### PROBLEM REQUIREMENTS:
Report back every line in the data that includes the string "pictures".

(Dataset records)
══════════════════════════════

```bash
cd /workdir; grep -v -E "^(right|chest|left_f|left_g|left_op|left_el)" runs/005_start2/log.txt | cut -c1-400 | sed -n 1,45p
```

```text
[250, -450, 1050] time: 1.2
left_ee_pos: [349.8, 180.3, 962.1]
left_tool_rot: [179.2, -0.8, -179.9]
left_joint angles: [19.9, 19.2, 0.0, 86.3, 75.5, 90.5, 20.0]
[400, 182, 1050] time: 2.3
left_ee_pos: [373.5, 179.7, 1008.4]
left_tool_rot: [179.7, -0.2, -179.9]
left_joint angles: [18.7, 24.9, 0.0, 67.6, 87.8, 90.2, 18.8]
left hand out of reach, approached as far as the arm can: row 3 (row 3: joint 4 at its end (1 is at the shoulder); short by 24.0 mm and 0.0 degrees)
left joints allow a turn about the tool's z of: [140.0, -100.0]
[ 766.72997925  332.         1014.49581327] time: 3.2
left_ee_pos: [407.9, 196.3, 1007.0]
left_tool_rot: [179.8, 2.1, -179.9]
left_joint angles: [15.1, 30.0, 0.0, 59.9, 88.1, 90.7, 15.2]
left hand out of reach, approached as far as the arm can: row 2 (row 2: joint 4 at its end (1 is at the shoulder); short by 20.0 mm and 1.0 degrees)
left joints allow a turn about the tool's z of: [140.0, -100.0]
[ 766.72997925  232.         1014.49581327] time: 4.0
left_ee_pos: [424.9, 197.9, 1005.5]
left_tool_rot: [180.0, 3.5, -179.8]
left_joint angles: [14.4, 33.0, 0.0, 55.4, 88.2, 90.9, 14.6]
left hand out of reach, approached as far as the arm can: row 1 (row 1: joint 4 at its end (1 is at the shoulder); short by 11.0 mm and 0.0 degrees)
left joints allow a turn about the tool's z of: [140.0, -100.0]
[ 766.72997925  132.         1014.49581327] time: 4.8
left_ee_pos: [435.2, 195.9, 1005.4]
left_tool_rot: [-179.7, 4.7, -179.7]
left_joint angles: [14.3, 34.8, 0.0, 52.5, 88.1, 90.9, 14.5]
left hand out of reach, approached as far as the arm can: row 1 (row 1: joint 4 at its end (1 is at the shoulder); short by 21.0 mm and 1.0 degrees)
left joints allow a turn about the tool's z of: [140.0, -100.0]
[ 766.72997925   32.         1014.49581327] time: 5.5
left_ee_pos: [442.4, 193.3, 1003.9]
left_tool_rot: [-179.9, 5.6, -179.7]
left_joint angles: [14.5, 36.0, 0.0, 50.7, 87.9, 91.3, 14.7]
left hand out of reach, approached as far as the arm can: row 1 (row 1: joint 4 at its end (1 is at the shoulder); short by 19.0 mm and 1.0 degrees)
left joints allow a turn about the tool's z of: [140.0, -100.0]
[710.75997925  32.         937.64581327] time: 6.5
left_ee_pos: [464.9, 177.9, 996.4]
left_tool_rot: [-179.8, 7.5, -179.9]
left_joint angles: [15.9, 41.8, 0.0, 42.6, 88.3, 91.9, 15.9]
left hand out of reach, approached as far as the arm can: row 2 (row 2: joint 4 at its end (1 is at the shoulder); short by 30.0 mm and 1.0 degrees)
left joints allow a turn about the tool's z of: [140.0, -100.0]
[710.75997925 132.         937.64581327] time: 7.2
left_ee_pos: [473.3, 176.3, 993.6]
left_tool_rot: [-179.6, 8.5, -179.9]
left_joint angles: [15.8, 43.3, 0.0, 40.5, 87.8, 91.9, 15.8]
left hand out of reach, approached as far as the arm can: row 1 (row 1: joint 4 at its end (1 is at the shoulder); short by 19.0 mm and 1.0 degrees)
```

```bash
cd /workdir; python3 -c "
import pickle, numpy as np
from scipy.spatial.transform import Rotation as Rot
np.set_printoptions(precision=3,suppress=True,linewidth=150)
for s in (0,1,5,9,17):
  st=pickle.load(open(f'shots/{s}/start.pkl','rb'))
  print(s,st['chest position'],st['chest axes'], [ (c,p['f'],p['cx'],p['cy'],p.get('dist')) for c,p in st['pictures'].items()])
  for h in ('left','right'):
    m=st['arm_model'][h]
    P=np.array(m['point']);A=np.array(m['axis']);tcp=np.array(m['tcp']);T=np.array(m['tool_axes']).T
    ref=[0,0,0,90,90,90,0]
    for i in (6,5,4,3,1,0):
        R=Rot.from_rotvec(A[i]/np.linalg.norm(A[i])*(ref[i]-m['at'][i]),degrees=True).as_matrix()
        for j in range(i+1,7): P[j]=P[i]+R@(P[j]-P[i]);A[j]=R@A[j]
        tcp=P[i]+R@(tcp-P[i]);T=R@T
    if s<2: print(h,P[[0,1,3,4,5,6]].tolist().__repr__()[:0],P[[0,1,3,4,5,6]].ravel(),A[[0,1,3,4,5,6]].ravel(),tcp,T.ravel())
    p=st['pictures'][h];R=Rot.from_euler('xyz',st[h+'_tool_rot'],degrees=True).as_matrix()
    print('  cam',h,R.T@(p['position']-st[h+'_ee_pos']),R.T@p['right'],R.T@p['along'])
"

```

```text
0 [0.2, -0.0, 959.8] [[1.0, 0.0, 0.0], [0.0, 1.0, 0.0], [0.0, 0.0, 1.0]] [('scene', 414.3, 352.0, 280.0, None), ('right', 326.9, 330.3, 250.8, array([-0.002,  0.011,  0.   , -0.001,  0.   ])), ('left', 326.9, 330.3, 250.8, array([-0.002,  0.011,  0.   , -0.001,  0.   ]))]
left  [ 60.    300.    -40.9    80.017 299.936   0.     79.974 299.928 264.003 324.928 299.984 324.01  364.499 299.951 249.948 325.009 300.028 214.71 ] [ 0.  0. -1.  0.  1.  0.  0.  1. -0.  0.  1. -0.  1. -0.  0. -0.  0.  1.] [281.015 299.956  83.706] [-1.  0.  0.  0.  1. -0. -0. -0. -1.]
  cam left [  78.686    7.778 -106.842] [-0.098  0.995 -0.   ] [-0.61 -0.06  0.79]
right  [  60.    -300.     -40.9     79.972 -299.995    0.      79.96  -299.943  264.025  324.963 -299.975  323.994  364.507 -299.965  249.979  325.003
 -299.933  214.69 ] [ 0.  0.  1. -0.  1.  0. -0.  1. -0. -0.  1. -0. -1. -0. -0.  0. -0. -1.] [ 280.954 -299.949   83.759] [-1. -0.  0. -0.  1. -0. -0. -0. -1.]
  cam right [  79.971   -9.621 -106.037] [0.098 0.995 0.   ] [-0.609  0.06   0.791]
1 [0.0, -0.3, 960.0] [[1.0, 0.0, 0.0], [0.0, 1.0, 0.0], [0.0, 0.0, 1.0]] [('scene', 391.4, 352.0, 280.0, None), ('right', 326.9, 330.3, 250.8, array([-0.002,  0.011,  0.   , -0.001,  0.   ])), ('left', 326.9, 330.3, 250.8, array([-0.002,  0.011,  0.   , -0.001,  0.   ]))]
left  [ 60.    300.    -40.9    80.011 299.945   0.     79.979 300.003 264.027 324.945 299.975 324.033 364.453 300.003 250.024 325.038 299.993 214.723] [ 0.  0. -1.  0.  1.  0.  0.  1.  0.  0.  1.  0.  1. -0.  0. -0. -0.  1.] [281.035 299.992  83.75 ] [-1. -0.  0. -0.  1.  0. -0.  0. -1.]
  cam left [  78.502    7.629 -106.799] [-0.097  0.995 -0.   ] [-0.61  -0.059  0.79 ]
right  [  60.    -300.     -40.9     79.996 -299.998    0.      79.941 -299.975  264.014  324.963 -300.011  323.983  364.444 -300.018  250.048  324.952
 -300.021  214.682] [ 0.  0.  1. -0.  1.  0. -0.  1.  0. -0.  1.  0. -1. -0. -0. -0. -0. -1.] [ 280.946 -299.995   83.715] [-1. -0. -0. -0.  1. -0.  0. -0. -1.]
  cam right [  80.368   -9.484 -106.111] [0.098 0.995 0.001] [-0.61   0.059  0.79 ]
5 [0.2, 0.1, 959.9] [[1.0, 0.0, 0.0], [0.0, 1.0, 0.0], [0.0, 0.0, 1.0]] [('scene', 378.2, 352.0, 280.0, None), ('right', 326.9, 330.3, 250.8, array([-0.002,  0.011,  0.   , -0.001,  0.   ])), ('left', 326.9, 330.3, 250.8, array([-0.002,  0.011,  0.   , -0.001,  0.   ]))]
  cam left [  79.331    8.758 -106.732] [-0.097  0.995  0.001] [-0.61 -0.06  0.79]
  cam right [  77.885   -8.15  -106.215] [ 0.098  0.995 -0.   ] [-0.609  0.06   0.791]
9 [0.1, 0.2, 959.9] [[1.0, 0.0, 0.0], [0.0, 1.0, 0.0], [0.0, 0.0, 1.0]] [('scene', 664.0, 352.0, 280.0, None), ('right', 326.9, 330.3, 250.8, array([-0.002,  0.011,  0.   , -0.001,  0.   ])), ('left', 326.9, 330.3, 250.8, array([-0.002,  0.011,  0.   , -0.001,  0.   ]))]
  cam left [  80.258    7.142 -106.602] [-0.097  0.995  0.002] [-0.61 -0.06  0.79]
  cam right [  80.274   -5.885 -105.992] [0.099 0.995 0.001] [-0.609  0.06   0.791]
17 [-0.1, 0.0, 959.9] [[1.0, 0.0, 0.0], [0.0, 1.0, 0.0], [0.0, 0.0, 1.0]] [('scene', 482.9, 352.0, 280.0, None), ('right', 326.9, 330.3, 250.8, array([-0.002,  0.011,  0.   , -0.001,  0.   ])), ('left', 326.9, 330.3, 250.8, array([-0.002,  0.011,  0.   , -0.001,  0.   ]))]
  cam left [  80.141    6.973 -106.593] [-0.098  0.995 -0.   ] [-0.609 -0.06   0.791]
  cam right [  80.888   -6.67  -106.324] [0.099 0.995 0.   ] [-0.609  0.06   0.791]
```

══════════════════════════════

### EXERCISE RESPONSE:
  print(s,st['chest position'],st['chest axes'], [ (c,p['f'],p['cx'],p['cy'],p.get('dist')) for c,p in st['pictures'].items()])
    p=st['pictures'][h];R=Rot.from_euler('xyz',st[h+'_tool_rot'],degrees=True).as_matrix()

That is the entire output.